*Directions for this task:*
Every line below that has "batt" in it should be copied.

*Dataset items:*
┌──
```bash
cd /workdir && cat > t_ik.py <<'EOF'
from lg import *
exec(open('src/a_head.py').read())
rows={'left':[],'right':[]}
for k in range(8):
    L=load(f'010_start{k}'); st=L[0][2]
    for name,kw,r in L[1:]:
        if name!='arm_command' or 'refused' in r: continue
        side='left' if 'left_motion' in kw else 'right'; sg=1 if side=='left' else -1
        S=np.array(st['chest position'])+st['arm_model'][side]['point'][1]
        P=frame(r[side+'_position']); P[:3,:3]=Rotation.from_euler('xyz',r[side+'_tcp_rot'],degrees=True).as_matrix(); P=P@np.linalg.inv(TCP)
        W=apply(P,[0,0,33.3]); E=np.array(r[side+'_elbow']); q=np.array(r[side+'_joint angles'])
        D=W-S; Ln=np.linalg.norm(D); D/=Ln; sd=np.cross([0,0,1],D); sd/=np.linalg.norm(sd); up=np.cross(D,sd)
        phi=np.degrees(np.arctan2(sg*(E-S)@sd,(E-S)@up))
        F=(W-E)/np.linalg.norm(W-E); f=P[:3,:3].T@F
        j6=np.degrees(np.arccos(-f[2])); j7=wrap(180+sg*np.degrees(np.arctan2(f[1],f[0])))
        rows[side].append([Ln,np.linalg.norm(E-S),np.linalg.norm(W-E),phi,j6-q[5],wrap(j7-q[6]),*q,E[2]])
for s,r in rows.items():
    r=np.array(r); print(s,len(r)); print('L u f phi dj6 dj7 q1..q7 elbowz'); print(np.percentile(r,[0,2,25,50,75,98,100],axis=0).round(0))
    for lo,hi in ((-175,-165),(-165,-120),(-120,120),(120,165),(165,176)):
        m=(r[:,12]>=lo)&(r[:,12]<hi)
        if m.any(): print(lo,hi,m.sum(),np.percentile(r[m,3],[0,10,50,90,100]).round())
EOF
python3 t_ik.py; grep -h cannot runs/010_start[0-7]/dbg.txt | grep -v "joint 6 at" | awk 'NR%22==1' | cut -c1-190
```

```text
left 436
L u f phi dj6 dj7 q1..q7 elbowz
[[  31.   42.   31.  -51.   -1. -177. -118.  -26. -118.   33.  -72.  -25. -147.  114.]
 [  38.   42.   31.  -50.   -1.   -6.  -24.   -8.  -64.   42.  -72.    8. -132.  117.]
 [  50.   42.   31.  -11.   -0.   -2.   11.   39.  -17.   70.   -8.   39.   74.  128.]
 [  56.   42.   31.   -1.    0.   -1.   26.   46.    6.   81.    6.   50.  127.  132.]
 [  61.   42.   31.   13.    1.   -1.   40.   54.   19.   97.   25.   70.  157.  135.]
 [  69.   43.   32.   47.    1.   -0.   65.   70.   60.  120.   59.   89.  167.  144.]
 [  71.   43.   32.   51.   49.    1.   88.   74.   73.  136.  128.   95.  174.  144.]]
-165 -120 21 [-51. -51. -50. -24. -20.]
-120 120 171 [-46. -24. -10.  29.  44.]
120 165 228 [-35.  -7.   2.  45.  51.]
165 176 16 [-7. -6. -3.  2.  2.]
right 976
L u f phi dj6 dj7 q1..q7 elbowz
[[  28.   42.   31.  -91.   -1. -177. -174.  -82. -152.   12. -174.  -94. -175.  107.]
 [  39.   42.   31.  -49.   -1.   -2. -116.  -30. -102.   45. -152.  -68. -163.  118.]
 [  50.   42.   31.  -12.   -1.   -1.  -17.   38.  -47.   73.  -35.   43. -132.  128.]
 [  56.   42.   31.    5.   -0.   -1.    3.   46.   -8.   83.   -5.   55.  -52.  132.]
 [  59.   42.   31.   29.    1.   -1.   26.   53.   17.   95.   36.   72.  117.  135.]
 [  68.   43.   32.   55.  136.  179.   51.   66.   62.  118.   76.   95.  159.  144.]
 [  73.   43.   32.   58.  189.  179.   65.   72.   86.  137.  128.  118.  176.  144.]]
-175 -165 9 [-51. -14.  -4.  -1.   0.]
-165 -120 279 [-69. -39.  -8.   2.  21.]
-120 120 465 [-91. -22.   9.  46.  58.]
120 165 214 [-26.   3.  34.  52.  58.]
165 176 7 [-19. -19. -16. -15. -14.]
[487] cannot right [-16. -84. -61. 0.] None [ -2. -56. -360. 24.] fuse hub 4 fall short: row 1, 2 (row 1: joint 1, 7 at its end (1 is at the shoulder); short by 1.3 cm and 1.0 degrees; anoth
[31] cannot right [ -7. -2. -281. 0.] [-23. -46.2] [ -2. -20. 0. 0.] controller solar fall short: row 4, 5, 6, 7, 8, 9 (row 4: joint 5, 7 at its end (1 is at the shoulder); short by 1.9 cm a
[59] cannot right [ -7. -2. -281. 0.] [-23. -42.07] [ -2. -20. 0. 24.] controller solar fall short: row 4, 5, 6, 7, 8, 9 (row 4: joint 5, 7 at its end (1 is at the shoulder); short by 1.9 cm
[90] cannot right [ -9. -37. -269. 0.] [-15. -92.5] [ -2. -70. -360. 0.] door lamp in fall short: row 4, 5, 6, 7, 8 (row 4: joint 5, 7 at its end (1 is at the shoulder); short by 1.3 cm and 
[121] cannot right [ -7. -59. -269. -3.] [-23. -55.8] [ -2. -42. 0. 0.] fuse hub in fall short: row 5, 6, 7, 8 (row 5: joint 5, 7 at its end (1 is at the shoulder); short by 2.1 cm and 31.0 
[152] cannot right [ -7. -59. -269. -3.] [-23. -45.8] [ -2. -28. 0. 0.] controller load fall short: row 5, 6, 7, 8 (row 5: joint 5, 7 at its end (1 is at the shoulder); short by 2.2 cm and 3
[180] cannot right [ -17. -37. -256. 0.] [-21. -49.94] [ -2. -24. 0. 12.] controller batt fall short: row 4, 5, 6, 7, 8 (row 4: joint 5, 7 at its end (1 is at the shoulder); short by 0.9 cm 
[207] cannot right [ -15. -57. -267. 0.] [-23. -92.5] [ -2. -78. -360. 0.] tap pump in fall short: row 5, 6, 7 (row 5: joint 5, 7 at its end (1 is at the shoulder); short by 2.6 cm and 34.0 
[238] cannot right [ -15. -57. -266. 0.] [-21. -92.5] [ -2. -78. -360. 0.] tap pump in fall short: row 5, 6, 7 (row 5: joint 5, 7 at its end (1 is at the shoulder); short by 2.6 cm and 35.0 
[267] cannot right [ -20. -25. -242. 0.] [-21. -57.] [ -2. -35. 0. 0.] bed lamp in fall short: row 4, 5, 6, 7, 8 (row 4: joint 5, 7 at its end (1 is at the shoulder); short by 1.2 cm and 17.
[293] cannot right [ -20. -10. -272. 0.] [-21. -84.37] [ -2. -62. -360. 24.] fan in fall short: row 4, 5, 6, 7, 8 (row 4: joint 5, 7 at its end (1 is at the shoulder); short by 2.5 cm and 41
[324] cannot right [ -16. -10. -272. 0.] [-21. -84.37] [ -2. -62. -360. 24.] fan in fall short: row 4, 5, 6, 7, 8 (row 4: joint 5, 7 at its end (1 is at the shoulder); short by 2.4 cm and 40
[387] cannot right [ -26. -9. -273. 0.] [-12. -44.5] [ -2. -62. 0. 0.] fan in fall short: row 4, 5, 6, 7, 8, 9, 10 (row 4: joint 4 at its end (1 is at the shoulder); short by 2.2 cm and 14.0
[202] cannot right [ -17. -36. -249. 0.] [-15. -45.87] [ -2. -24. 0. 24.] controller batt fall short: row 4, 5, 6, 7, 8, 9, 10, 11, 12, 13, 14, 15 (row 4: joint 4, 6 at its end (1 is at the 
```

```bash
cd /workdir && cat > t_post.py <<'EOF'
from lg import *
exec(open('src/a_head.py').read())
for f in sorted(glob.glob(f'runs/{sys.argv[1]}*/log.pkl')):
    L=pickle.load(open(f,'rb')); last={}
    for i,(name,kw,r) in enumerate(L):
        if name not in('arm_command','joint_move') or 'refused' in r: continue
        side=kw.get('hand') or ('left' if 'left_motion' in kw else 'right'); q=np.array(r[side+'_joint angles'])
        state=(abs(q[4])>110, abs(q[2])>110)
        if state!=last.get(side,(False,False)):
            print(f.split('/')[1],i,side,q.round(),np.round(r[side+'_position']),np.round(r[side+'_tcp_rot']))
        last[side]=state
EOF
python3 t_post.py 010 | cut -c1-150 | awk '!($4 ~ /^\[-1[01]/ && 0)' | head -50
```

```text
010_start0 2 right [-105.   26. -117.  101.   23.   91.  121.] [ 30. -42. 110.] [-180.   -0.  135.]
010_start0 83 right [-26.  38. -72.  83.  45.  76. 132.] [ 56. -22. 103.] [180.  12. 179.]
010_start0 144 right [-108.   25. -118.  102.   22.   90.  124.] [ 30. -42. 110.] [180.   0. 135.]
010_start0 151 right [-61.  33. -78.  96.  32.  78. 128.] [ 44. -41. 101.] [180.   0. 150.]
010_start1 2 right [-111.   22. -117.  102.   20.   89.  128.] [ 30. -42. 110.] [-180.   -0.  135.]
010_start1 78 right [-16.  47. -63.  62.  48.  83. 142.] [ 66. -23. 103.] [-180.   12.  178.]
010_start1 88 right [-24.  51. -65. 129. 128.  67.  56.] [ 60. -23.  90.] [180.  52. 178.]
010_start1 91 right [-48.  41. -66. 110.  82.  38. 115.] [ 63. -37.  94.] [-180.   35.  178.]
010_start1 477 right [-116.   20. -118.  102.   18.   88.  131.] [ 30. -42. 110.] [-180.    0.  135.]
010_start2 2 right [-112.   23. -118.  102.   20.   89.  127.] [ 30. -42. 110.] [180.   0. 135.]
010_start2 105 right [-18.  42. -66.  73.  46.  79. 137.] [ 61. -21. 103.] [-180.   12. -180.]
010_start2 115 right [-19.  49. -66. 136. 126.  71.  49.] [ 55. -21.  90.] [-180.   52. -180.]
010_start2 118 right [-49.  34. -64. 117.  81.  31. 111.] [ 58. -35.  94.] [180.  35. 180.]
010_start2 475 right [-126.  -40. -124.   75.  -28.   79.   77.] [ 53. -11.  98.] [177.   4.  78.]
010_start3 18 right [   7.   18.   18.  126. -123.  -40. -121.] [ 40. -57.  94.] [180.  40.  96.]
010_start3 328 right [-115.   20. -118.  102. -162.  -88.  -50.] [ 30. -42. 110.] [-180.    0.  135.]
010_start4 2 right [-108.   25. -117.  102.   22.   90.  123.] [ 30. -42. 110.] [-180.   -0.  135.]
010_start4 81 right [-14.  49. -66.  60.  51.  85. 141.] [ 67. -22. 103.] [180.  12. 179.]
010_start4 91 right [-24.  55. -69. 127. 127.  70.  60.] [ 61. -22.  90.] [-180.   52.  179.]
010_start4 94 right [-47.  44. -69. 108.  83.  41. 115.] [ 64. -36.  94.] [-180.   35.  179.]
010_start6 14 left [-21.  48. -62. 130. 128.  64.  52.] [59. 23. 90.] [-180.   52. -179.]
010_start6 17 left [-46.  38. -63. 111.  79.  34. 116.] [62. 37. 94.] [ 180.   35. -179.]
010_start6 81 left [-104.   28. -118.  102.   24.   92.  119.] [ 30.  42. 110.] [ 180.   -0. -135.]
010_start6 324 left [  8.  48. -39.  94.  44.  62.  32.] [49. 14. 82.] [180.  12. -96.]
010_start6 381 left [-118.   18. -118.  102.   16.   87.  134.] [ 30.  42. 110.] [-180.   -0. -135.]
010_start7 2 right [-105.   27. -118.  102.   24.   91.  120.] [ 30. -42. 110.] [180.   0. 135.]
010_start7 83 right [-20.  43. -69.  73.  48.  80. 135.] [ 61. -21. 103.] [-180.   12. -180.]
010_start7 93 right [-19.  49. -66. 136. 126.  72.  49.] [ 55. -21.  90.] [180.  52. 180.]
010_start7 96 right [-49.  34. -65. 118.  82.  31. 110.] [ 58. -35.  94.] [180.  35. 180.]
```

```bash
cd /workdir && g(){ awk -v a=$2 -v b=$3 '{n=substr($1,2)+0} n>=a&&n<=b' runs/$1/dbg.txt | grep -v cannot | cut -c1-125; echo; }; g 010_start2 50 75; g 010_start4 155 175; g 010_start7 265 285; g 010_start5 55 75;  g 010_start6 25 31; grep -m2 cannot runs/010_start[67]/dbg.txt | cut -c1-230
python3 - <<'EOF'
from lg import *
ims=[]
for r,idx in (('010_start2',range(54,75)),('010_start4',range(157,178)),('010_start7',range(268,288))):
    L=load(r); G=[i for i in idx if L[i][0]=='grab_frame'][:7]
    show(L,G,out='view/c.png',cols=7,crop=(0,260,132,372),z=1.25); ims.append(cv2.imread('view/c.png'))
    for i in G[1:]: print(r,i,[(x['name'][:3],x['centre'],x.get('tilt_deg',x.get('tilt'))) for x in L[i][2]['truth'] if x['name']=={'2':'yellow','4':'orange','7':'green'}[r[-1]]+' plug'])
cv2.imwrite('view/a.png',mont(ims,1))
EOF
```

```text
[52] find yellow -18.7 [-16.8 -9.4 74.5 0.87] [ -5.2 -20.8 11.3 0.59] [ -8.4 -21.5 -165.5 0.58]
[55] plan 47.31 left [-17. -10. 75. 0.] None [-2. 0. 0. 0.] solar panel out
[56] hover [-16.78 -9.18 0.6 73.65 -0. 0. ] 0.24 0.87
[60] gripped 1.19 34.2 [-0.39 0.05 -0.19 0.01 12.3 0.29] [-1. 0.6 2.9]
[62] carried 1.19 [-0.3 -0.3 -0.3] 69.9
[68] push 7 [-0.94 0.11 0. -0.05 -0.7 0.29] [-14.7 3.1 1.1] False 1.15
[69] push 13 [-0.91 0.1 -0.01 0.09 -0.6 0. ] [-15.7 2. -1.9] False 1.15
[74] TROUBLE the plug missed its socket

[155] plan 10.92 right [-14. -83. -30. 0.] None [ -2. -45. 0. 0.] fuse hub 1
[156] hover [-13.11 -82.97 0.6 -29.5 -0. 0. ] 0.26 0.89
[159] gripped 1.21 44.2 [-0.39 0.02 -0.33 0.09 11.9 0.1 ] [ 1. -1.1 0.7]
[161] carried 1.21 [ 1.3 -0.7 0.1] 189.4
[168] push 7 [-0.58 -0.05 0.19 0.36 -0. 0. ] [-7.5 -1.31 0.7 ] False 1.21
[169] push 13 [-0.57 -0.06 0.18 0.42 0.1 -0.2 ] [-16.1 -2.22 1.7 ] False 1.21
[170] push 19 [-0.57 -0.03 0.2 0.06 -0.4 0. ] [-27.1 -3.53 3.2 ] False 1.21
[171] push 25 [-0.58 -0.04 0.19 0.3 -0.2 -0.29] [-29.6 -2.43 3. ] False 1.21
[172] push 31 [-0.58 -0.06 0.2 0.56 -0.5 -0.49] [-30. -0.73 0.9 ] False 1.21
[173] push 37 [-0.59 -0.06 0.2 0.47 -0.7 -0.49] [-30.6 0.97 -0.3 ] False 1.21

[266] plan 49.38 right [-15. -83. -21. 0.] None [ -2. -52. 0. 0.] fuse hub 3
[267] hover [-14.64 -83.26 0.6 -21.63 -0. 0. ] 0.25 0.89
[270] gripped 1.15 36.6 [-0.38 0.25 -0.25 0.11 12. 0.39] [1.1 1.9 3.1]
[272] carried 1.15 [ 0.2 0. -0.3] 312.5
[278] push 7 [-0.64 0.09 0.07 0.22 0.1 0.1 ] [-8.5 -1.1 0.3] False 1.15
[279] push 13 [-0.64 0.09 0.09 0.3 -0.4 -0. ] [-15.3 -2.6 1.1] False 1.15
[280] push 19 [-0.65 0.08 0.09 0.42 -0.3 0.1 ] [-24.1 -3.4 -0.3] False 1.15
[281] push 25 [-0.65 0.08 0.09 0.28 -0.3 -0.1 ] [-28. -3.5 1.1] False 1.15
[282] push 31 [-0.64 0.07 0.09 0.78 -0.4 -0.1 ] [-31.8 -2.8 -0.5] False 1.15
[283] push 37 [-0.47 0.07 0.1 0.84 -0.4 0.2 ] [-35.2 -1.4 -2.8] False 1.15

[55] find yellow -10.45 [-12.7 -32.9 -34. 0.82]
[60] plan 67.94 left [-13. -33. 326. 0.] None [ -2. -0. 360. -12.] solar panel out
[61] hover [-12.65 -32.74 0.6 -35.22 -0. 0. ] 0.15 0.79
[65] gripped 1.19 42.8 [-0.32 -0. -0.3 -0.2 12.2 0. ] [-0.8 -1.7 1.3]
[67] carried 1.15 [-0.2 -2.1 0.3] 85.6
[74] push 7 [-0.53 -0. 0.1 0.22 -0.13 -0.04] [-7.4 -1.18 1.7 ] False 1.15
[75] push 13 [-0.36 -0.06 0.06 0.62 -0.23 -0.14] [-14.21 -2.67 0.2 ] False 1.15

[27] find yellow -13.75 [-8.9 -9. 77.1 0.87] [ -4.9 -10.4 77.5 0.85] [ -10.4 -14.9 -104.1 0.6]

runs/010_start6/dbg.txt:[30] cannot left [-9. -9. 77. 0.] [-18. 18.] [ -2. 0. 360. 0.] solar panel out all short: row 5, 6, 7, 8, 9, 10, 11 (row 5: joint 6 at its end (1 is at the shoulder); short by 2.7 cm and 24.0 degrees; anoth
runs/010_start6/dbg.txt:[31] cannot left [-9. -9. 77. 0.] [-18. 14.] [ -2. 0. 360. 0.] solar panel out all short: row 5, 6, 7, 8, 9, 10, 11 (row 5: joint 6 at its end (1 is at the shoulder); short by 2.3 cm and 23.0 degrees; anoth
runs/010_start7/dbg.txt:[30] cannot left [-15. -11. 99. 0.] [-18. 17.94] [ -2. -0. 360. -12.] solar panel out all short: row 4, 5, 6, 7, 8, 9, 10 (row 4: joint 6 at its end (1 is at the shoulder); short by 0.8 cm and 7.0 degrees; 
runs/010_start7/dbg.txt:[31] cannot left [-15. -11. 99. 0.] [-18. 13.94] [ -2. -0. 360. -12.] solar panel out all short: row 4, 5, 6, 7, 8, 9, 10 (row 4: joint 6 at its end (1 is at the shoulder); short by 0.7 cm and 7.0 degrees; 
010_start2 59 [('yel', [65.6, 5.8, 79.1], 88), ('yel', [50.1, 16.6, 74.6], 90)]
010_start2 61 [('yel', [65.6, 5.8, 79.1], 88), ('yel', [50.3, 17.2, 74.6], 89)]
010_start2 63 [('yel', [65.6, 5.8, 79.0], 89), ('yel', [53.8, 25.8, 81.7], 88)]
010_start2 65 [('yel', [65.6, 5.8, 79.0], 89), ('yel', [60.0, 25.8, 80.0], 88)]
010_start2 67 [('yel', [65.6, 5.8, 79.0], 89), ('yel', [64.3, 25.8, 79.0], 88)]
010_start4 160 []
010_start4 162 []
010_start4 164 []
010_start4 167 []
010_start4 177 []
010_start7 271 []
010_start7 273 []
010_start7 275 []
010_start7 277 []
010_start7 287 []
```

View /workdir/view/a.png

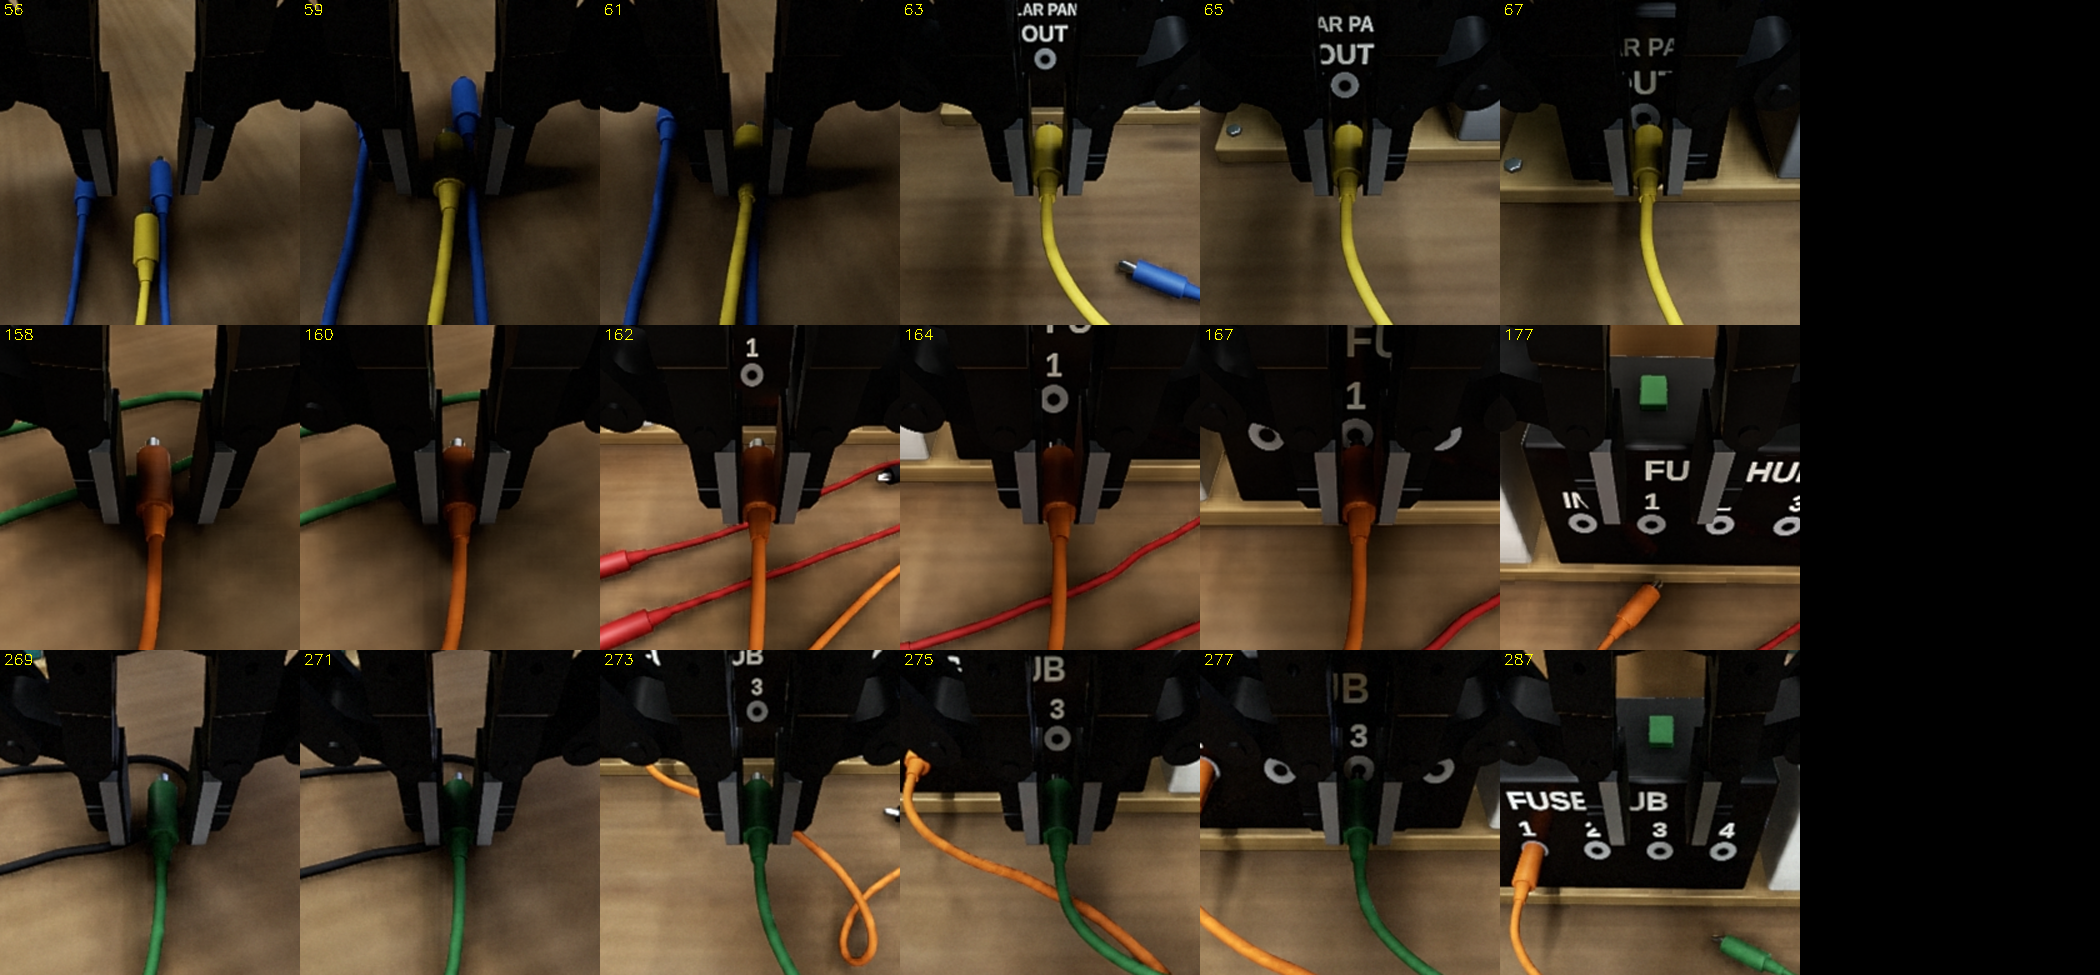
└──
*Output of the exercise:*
[180] cannot right [ -17. -37. -256. 0.] [-21. -49.94] [ -2. -24. 0. 12.] controller batt fall short: row 4, 5, 6, 7, 8 (row 4: joint 5, 7 at its end (1 is at the shoulder); short by 0.9 cm 
[202] cannot right [ -17. -36. -249. 0.] [-15. -45.87] [ -2. -24. 0. 24.] controller batt fall short: row 4, 5, 6, 7, 8, 9, 10, 11, 12, 13, 14, 15 (row 4: joint 4, 6 at its end (1 is at the 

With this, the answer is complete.